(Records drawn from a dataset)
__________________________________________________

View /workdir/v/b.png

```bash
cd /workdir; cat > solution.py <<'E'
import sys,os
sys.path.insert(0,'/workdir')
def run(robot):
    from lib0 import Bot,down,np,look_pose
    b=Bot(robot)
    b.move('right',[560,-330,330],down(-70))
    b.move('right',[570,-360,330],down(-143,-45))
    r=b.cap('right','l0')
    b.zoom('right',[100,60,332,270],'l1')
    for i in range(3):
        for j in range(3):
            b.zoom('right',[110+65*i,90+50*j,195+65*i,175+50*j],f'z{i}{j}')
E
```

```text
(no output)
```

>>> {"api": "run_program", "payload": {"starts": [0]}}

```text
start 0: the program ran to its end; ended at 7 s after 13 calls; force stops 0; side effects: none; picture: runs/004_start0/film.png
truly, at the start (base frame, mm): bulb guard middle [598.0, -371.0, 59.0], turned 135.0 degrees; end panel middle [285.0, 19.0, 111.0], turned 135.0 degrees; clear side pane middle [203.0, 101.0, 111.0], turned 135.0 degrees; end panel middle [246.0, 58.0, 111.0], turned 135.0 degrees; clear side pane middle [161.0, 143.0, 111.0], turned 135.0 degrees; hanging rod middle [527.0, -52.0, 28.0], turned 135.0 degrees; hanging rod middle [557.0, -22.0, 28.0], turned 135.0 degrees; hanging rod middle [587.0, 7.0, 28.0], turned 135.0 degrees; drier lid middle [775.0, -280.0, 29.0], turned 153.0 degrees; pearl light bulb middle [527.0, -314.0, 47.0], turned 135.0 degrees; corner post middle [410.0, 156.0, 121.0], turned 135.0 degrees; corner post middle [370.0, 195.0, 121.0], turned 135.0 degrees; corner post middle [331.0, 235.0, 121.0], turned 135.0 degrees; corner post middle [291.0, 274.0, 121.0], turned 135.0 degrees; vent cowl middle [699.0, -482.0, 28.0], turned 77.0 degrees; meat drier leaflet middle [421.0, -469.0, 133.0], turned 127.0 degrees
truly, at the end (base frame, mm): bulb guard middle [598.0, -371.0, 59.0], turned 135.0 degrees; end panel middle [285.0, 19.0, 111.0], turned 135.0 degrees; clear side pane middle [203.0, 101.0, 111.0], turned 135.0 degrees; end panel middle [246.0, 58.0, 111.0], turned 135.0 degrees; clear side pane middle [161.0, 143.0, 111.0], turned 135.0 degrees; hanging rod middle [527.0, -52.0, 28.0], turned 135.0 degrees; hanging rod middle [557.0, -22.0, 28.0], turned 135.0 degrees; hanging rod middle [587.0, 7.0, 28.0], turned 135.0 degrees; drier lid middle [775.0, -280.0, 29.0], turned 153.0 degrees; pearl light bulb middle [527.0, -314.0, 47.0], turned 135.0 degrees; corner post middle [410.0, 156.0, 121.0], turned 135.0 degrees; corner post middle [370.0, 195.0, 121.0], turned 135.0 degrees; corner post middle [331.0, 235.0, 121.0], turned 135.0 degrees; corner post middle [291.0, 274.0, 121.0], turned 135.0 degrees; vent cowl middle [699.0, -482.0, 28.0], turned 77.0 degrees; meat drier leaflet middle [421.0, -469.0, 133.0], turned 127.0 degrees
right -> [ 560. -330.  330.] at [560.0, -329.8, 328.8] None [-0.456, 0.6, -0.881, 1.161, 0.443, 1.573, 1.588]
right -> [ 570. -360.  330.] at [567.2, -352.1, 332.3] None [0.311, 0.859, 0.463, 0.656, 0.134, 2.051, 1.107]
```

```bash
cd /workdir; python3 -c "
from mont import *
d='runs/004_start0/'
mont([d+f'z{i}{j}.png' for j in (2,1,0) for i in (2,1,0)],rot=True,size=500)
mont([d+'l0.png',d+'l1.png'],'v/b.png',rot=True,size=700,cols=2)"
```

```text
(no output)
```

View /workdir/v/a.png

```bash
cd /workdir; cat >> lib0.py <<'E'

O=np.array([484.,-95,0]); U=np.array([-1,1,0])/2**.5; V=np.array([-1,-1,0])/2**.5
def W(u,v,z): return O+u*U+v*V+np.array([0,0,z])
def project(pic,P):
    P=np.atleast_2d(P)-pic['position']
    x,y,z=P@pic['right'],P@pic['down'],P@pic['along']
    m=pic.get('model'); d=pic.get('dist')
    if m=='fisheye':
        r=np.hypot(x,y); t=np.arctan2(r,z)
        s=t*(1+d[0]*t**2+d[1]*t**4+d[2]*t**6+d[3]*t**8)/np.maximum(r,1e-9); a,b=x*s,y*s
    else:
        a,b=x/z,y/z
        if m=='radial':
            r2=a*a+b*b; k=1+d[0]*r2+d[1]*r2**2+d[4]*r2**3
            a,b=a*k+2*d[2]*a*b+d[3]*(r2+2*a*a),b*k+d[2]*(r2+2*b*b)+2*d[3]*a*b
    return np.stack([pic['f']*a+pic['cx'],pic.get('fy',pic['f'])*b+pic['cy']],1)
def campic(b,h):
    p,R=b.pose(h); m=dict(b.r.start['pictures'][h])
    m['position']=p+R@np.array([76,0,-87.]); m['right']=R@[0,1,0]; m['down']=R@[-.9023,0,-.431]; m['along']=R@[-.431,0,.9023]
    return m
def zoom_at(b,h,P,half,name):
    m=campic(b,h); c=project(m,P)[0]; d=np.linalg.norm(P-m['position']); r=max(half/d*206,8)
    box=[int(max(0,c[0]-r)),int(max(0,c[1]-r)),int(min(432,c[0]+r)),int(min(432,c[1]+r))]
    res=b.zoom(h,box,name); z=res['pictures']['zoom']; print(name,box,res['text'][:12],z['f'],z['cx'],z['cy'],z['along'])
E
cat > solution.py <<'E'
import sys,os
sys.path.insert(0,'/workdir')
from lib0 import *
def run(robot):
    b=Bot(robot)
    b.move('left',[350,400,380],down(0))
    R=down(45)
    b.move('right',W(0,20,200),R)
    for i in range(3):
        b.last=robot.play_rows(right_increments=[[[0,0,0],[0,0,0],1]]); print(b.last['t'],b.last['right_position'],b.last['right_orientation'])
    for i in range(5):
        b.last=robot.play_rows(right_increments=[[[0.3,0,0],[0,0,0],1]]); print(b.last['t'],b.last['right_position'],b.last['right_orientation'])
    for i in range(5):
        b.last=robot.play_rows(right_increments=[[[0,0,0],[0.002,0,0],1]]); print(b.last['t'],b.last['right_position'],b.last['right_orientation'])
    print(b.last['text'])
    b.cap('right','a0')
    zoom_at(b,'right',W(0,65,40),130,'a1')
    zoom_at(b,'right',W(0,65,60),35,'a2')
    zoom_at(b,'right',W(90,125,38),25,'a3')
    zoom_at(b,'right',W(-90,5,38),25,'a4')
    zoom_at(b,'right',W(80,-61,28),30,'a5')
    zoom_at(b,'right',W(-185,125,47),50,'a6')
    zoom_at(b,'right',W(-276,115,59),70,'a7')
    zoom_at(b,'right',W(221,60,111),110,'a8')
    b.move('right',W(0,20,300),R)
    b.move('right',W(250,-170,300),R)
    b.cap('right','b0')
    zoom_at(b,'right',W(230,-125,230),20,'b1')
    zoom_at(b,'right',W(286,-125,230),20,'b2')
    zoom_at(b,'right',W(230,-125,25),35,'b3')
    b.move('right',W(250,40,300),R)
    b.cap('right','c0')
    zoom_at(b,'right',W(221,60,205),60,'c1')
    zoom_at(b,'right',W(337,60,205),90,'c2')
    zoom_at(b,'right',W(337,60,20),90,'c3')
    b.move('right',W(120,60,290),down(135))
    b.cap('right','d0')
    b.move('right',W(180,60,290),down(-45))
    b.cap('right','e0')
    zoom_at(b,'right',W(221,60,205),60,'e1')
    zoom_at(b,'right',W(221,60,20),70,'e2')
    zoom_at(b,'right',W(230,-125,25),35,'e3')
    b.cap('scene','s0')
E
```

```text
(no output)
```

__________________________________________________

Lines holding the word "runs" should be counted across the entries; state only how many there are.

2